Я держал в руках моченое яблоко, но закусить позабыл. И впрямь – что теперь? Зыркин продал своего хозяина и подставил его под пулю. Сивцова не вернешь. Сюда казаки вряд ли воротятся. Зачем? Камердинер-иуда был им уже не нужен. С покойным «господином Веригиным» граф Кураев переписывался и делился многим. Но что за призраки возникали на страницах эти писем? Что искал на самом деле Веригин для графа Кураева? Меня злила эта скрытность, которая стоила и времени, и сил!..
– Петр Ильич? – вновь спросил Степан.
– Уезжаем, – сказал я, наконец-то закусив согретым в руке моченым яблоком. – Тотчас же уезжаем!
– А куда?
– К Кураеву, а вот потом – поглядим!
– Возьмите меня с собой, – услышали мы и обернулись. В дверях стояла Марфуша, в кулачках сведя на груди платок. – Нет мне сил тут оставаться, Петр Ильич. Умру я здесь одна. Правда.
Степан вопросительно посмотрел на меня: мой помощник хмурился. Он еще не понимал, что произошло между нами, но догадывался: если она так спрашивает, значит, имеет на то право. Да вот только что случилось за эти короткие ночные часы?..
– Нас великие испытания ждут, милая Марфушенька, – ответил я и улыбнулся. – Жуть кромешная ждет.
Милая? Марфушенька?! Степан нахмурился еще сильнее.
– Иди запрягай, – сказал я спутнику. – Скоро буду.
Степан кивнул, выходя, покосился на молодую женщину, но только с легким поклоном и сказал: «Всего доброго, Марфа Алексеевна».
– Уезжаешь? – не двигаясь с места, спросила она.
– Уезжаю, – ответил я. – Я же сюда, милая Марфуша, не баклуши бить приехал – работать! А работа, видишь, какая? (Пока я говорил, она подошла ко мне, обняла.) Под пули лезть, двуличным мерзавцам, как ваш Зыркин, руки крутить. – И я обнял ее за плечо. – А что еще будет? И представить страшно…
– Все равно возьми, – она подняла на меня глаза. – Возьми, милый.
– Я вернусь, обязательно вернусь, – пообещал я, и вдруг в горле у меня слегка перехватило.

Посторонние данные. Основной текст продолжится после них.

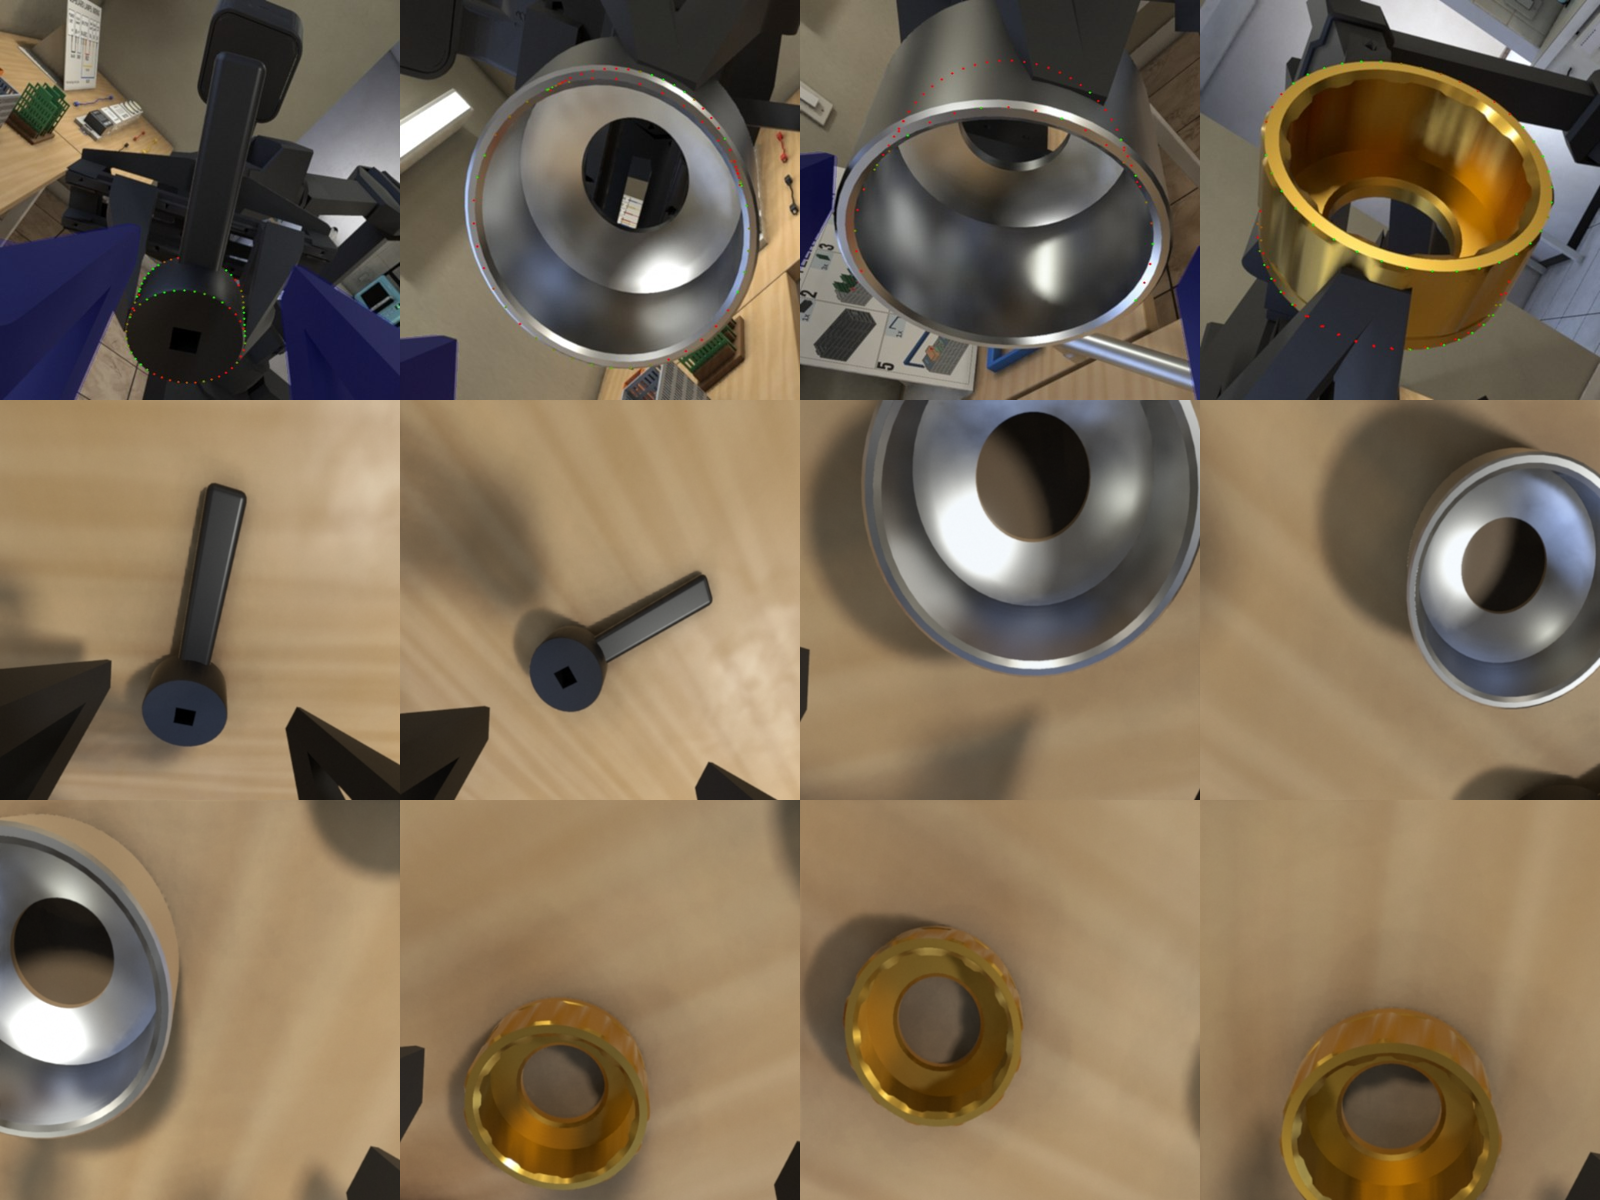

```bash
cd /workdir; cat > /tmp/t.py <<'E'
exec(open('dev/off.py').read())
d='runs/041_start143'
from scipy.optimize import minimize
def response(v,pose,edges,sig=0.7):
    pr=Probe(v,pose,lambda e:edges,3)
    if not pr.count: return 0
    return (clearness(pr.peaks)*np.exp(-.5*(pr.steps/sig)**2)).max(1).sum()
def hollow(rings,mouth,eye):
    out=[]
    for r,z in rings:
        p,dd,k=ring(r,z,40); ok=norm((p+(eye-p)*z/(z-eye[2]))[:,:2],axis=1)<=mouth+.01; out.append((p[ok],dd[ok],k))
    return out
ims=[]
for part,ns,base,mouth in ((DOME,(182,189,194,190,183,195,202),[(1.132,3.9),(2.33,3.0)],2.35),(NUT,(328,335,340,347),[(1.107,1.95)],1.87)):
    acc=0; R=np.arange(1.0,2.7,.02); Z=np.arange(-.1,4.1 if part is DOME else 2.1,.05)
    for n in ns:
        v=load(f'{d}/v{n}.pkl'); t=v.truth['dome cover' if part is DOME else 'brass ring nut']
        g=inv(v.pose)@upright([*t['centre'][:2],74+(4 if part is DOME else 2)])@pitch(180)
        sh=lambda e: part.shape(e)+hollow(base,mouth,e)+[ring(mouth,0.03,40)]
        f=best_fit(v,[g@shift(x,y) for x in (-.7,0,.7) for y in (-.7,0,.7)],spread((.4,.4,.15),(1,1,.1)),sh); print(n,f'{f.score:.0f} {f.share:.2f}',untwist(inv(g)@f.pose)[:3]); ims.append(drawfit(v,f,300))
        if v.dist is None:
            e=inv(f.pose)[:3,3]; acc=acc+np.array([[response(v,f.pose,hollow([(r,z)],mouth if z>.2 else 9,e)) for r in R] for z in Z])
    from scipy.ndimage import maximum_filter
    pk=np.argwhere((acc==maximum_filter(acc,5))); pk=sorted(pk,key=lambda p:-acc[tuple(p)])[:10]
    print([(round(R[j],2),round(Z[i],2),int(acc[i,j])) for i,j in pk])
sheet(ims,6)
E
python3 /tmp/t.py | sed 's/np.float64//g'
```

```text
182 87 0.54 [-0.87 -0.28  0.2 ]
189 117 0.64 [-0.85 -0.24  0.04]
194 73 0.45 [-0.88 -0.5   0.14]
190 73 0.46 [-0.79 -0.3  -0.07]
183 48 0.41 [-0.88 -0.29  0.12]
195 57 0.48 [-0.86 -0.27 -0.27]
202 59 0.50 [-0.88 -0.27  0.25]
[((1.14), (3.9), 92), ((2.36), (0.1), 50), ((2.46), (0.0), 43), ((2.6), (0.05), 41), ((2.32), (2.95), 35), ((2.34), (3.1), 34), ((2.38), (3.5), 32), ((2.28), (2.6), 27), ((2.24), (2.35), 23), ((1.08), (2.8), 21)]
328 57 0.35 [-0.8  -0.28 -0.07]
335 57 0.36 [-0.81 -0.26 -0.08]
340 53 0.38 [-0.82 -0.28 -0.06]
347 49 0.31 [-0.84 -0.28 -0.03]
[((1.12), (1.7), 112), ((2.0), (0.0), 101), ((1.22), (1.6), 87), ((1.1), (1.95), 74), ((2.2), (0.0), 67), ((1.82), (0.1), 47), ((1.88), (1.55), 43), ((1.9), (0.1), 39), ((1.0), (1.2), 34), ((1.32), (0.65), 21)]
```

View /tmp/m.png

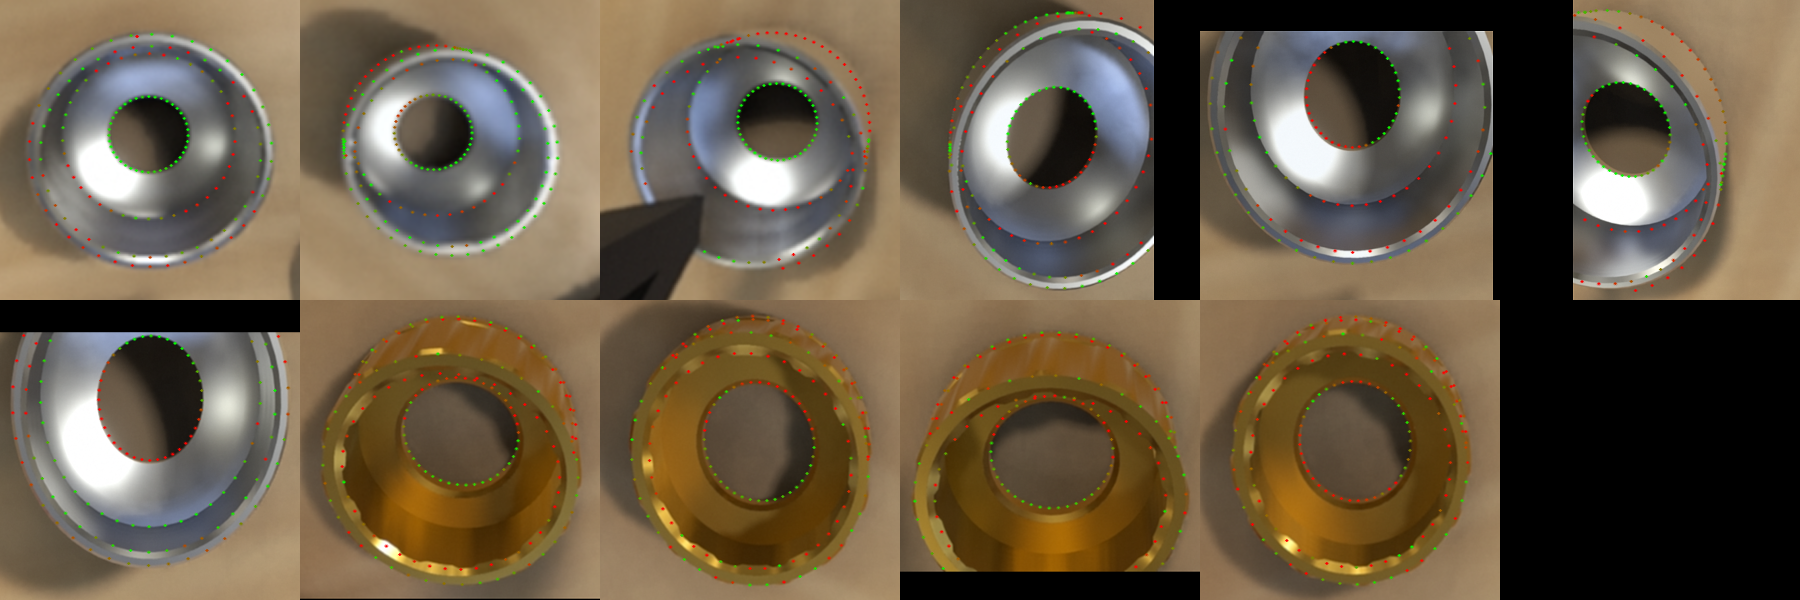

Отчего вдруг дорога мне стала эта женщина? И опасаться я стал за нее! А была еще и ревность! Так хотелось спросить о другом: о двух казаках купца Кабанина! Слова камердинера Зыркина так и звучали в ушах: «Никола ее имел, с Миколой ею поделился!..» Неужто было?! И если было, то как, при каких обстоятельствах? «Они вдвоем ее на куски и порубят, грешную!» – звучала концовка фразы.